Facile synthesis of folic acid-functionalized iron oxide nanoparticles with ultrahigh relaxivity for targeted tumor MR imaging

Abstract

We present the polyethyleneimine (PEI)-assisted synthesis of folic acid (FA)-functionalized iron oxide (Fe₃O₄) nanoparticles (NPs) with ultrahigh relaxivity for in vivo targeted tumor magnetic resonance (MR) imaging. In this work, water-dispersible and stable Fe₃O₄ NPs were synthesized in the presence of PEI via a facile mild reduction approach. The surface PEI coating afforded the formed Fe₃O₄ NPs with the ability to be functionalized with polyethylene glycol (PEG)-linked FA and fluorescein isothiocyanate (FI). A further acetylation step to neutralize the remaining PEI surface amines gave rise to the formation of multifunctional FA-functionalized Fe₃O₄ NPs, which were subsequently characterized via different methods. We show that the developed FA-functionalized Fe₃O₄ NPs have a good water-dispersibility, good colloidal stability, ultrahigh r₂ relaxivity (475.92 mM⁻¹ s⁻¹), and good hemocompatibility and cytocompatibility in the studied concentration range.

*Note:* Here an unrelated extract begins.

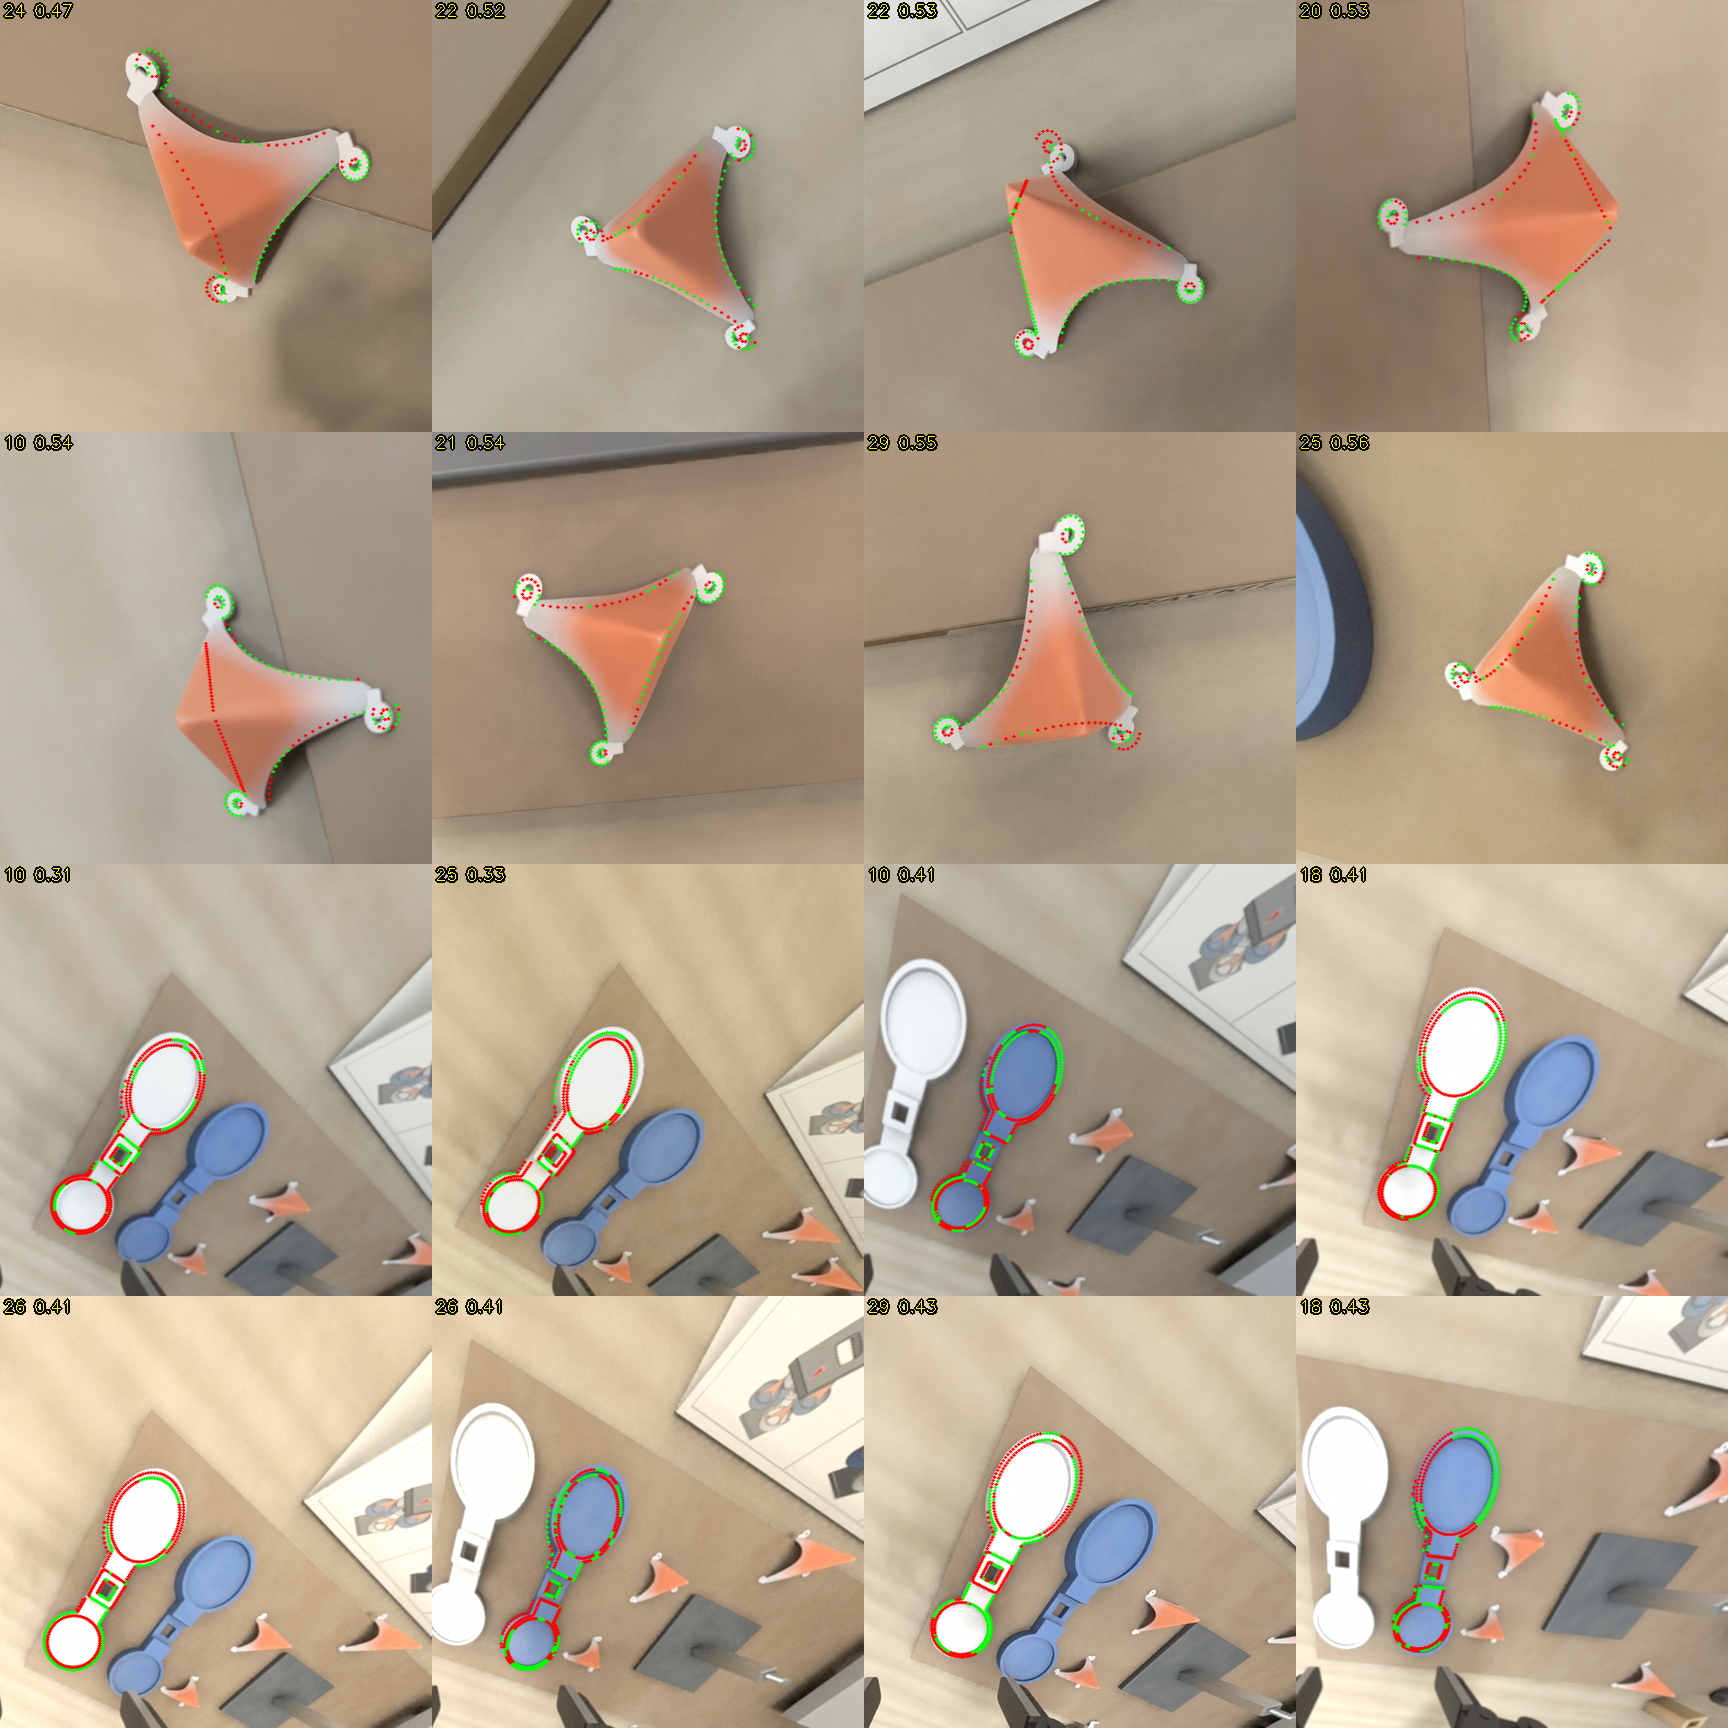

The targeting specificity of the FA-modified Fe₃O₄ NPs to FA receptor (FAR)-overexpressing HeLa cells (a human cervical carcinoma cell line) was subsequently validated by flow cytometry and confocal microscopy. Significantly, the developed FA-modified Fe₃O₄ NPs can be used as a nanoprobe for targeted MR imaging of HeLa cells in vitro and the xenografted tumor model in vivo via an active FA-mediated targeting strategy. The developed multifunctional FA-modified Fe₃O₄ NPs with an ultrahigh r₂ relaxivity may be used as an efficient nanoprobe for the targeted MR imaging of various kinds of FAR-overexpressing tumors.